Musikalisch besticht die Aufführung trotz einiger kleinerer Schwächen durch ihre packende Schlagkraft und glühende Intensität, die der Dirigent Jordan de Souza immer wieder beschwört. Der geradezu magische Zauber der dramatischen Ballade wird durch die Sopranistin Daniela Köhler als Senta eindrucksvoll betont. Die kunstvolle Verzweigung der thematischen Motive gelingt hier mit einigen Abstrichen durchaus ansprechend. Das Holländermotiv mit den unheimlichen leeren Quinten verfehlt seine Wirkung nicht. Michael Kupfer-Radecky ist ein gesanglich wandlungsfähiger, markanter Holländer, der die Passage „Die Frist ist um“ zu einer bewegenden Demonstration eindringlicher Gesangsdeklamation macht. Das Orchester des Nationaltheaters Mannheim beweist unter der inspirierenden Leitung von Jordan de Souza auch beim Erlösungsmotiv mit seinem geheimnisvollen Übergang von g-Moll nach B-Dur spieltechnisches Geschick. Die motivische Verwandtschaft von Matrosenchor und dem Spinnlied der Mädchen arbeitet Jordan de Souza mit dem Orchester facettenreich heraus. Auch die dynamisch gewaltige Steigerung des Duetts von Senta und Holländer überzeugt hier aufgrund ihrer Unmittelbarkeit und gesanglichen Leuchtkraft. Die weichen Töne der Hörner begleiten den Gesang des Holländers mit filigraner Reife, während bei Sentas Gesang die Oboe nuancenreich in Erscheinung tritt.

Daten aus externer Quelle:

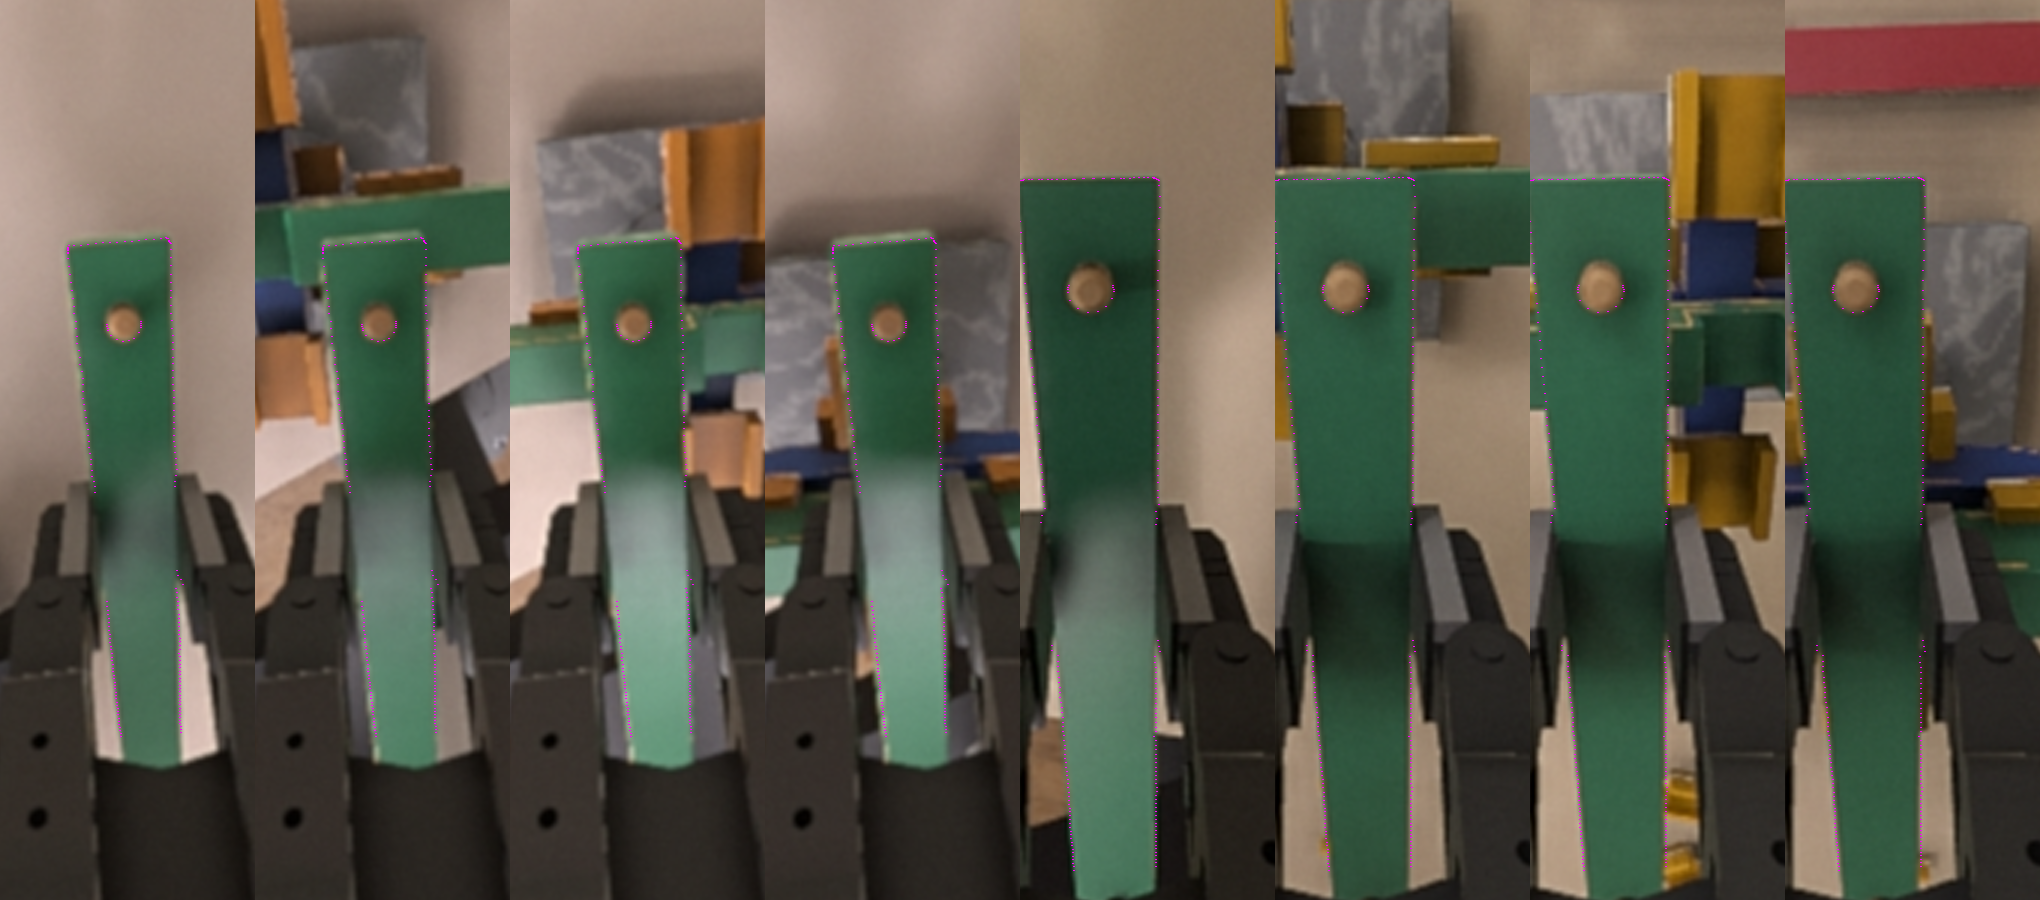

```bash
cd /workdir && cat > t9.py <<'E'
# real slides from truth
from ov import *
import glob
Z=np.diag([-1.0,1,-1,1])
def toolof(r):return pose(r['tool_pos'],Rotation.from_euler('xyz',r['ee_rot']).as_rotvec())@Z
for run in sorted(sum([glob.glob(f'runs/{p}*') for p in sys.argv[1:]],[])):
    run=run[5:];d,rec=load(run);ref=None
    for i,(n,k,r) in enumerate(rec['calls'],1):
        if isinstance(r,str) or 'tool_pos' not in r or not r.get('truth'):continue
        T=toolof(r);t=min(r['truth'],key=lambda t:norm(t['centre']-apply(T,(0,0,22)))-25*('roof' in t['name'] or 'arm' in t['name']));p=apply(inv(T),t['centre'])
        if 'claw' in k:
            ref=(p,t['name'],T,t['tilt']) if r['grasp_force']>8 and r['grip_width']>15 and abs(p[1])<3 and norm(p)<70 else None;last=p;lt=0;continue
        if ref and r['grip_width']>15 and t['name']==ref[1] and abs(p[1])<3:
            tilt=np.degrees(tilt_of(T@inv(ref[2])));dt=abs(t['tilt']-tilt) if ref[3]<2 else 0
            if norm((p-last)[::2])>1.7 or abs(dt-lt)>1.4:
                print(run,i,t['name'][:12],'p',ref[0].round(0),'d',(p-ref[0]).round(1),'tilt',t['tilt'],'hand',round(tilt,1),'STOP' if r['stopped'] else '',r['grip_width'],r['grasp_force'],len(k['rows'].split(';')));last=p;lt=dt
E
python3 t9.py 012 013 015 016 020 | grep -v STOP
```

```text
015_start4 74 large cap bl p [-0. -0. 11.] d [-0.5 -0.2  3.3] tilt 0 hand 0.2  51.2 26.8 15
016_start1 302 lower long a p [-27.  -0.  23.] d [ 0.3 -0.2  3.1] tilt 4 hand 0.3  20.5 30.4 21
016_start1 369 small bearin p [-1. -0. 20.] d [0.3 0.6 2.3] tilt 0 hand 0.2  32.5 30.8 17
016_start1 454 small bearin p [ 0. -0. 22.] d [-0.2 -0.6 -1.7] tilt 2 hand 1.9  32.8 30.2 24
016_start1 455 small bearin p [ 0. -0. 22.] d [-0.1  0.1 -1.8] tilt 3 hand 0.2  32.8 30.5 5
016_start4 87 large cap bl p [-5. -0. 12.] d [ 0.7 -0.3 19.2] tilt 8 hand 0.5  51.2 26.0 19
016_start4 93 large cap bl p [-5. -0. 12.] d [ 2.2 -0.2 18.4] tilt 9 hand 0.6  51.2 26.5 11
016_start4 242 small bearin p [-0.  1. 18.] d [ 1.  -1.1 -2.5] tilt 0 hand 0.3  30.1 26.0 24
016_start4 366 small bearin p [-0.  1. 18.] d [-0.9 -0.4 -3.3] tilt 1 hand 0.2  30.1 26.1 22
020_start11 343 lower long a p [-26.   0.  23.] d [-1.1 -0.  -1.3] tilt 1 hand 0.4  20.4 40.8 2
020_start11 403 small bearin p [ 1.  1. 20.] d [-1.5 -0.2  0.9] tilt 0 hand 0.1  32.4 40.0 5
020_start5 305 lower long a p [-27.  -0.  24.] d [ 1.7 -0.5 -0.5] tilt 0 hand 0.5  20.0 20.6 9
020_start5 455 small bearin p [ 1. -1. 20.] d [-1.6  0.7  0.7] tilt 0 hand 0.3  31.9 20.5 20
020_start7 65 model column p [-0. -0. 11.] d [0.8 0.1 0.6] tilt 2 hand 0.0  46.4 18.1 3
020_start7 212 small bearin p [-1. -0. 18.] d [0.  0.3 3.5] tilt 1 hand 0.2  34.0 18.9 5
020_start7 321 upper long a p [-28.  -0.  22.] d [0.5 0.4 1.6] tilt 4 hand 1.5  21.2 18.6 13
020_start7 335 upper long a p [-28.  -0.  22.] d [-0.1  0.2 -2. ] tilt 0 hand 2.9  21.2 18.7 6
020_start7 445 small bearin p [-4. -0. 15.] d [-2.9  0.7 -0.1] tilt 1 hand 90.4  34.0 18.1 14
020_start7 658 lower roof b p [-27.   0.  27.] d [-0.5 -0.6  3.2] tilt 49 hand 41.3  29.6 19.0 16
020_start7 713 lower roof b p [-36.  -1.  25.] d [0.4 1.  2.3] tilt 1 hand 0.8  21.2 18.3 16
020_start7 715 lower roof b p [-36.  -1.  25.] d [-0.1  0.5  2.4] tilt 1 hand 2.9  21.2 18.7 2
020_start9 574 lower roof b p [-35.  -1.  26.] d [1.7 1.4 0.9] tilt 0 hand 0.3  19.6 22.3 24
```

In weiteren Rollen überzeugen Sung Ha als Daland, Jonathan Stoughton als emotional aufgewühlter Holländer-Rivale Erik (der auch den sanftmelodischen Gesang beherrscht) sowie Marie-Belle Sandis als Sentas Amme Mary. Hinzu kommen noch die beiden hervorragenden Tänzer Delphina Parenti als Traum-Senta sowie Michael Bronczkowski als Traum-Holländer. Beim Entschwinden des Schiffes in der Höhe erklingt das Erlösungsmotiv nochmals in ergreifend-triumphierenden Klängen. Der von Dani Juris geleitete Chor bietet eine ausgezeichnete Leistung.
Jubel, großer Applaus für diese bemerkenswerte Inszenierung. Das überaus imposante Bühnenbild wurde übrigens vom Richard-Wagner-Verband Mannheim-Kurpfalz mitfinanziert.